【試合展望】メッシは最後のW杯で気概、フランスは体調不良が続出の報道もあるが…

 カタール・ワールドカップ(W杯)も残すは決勝戦のみ。現地時間12月18日に、アルゼンチン代表とフランス代表が対戦する。いずれも2回ずつの優勝経験を持つ強豪同士の対戦は、FWリオネル・メッシとFWキリアン・ムバッペの得点王レースも注目される一戦で世界の頂点が決まる。

■アルゼンチン(グループC・1位)×フランス(グループD・1位)
決勝
キックオフ:現地時間12月18日18時(日本時間19日0時)
放送・配信:NHK、ABEMA
注目選手:リオネル・メッシ、エンソ・フェルナンデス(アルゼンチン)キリアン・ムバッペ、アントワーヌ・グリーズマン(フランス)

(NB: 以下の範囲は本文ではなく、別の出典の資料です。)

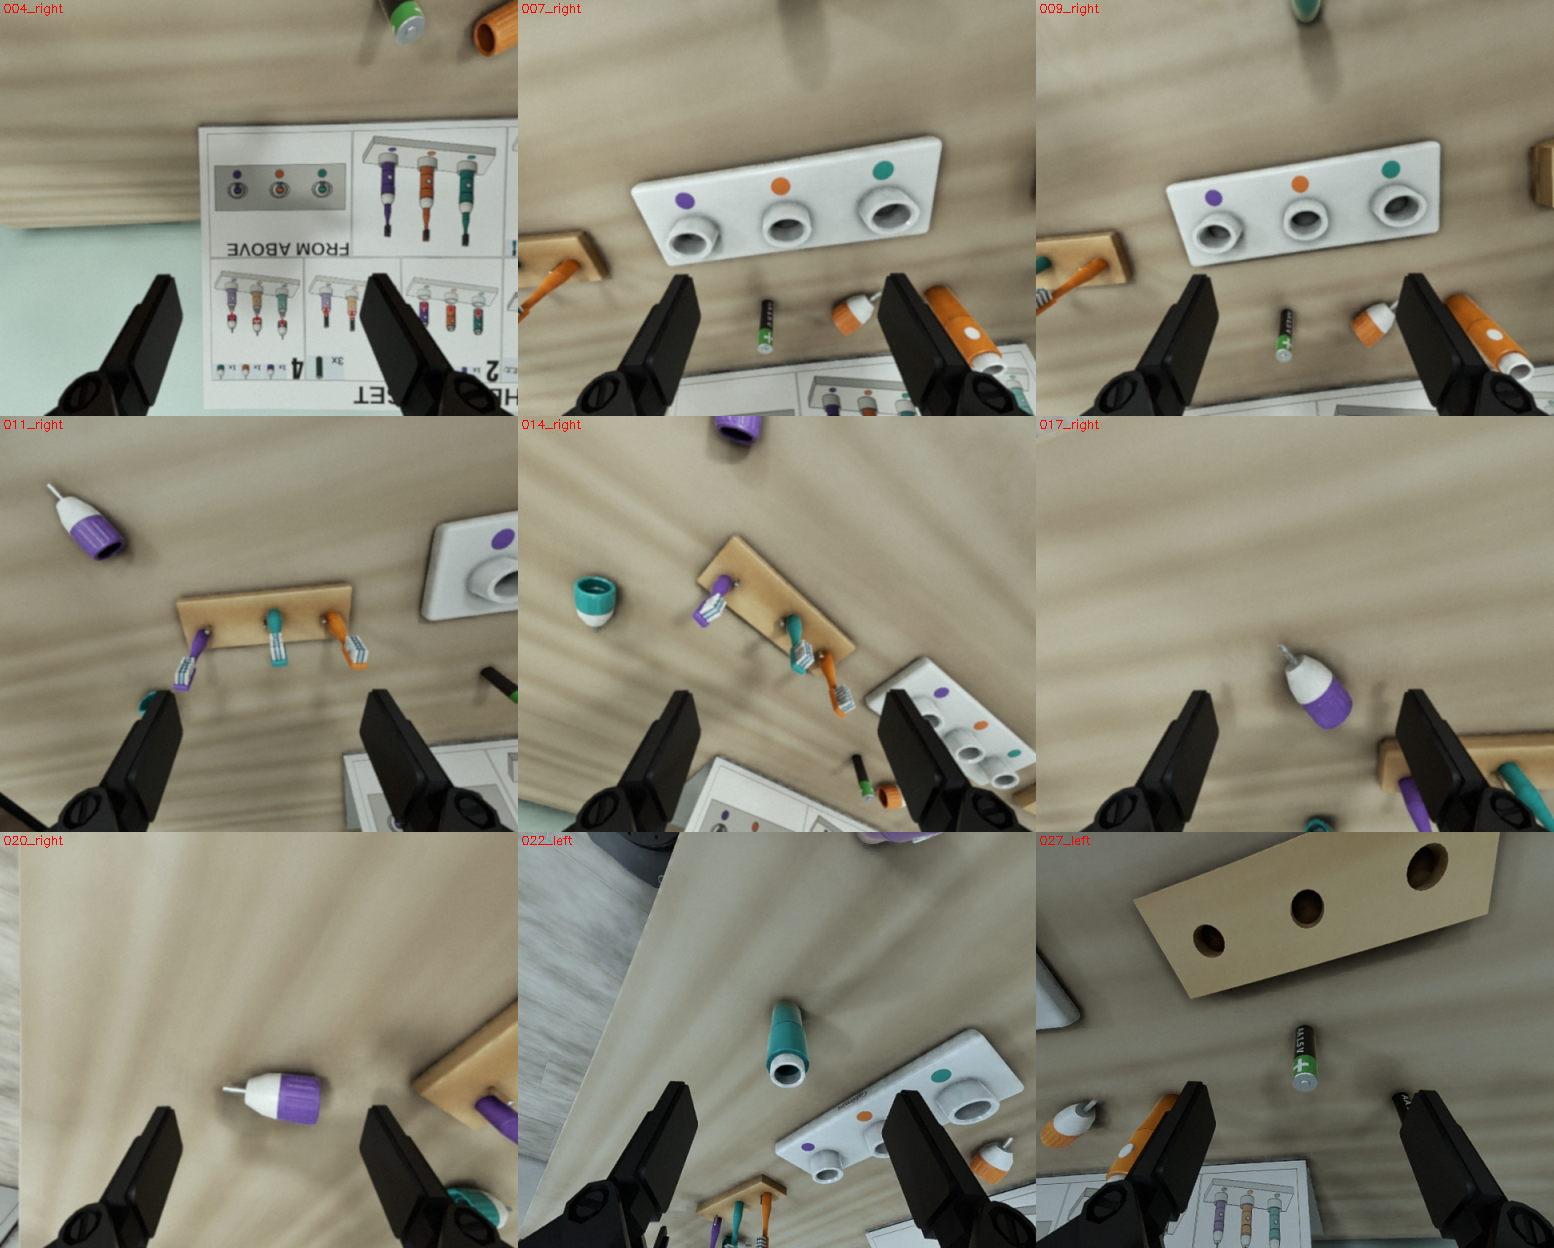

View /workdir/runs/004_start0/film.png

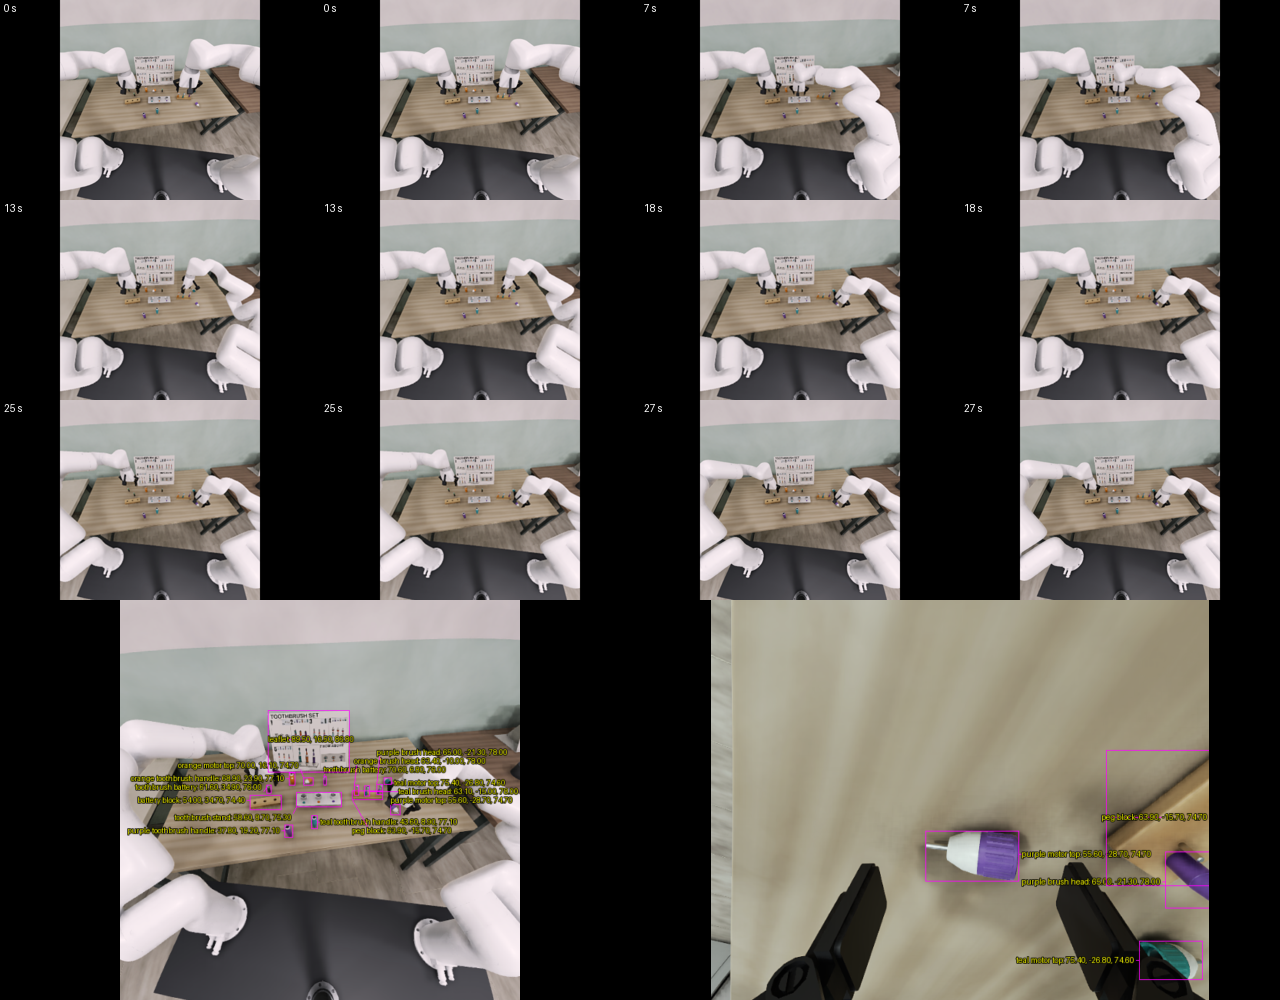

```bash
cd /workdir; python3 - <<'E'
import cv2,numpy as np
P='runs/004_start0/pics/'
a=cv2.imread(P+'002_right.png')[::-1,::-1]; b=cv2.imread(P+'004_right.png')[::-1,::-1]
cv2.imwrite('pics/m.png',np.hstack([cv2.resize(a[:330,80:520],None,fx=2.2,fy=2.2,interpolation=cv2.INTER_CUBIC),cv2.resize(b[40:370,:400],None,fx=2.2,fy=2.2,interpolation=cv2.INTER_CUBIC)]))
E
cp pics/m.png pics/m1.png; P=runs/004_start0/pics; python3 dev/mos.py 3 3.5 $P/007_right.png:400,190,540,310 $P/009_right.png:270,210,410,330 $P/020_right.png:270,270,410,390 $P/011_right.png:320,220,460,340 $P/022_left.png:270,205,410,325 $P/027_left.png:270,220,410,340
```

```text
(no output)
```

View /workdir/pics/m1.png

 両者はW杯でこれが4回目の対戦になる。第1回となった1930年ウルグアイW杯とアルゼンチンが自国開催で優勝した1978年W杯ではアルゼンチンが勝利しているが、前回ロシアW杯は決勝トーナメント1回戦で対戦し、4-3と点の取り合いをフランスが制して勢いに乗った。国際親善試合なども含めても2010年以降の対戦は前回大会のみなのは意外なところだ。

 アルゼンチンは初戦のサウジアラビア代表との試合に1-2と不覚を取ったが、そこから立て直して5連勝でここまで到達した。もともと今大会に向けて国際Aマッチ36試合無敗で入ってきたことからも、リオネル・スカローニ監督による近年のチーム作りの成功は実績が示している。メッシはここまで5得点しているが、FWフリアン・アルバレスも4得点。スカローニ監督は相手のシステムや戦術に対応しながらチームの機能性を高めてきたが、最終的にはこの2人がゴール前で仕事をしている。そして、MFエンソ・フェルナンデスやMFロドリゴ・デ・パウルからのボールが届くかがカギになるだろう。

 メッシはこれが5大会連続出場にして、最後のW杯と公言している。アルゼンチンは前述の1978年自国開催はFWマリオ・ケンペス、1986年メキシコW杯は故ディエゴ・マラドーナ氏がヒーローに君臨して世界一を勝ち取った。特にメッシがマラドーナ氏と肩を並べられるのかどうかは注目ポイントだ。

 フランスはターンオーバー起用した第3戦のチュニジア戦で不覚を取ったものの、延長戦にもつれ込むことなく90分のゲームだけで勝ち上がってきた。しかし、アルゼンチンよりも準備期間が1日少なくチーム内に病気で体調を崩している選手が続出という報道もある。まずはメンバー選考に制約がないことを願いたい。アルゼンチンと同様にフランスはムバッペが5得点でFWオリビエ・ジルーが4得点とゴールに絡んでいる選手がハッキリしている。その過程では、MFアントワーヌ・グリーズマンのインテリジェンスあふれるプレーが見逃せない。フランス連覇のカギは、グリーズマンやジルーの絡む攻撃と、ムバッペの個の力がどう融合するかだろう。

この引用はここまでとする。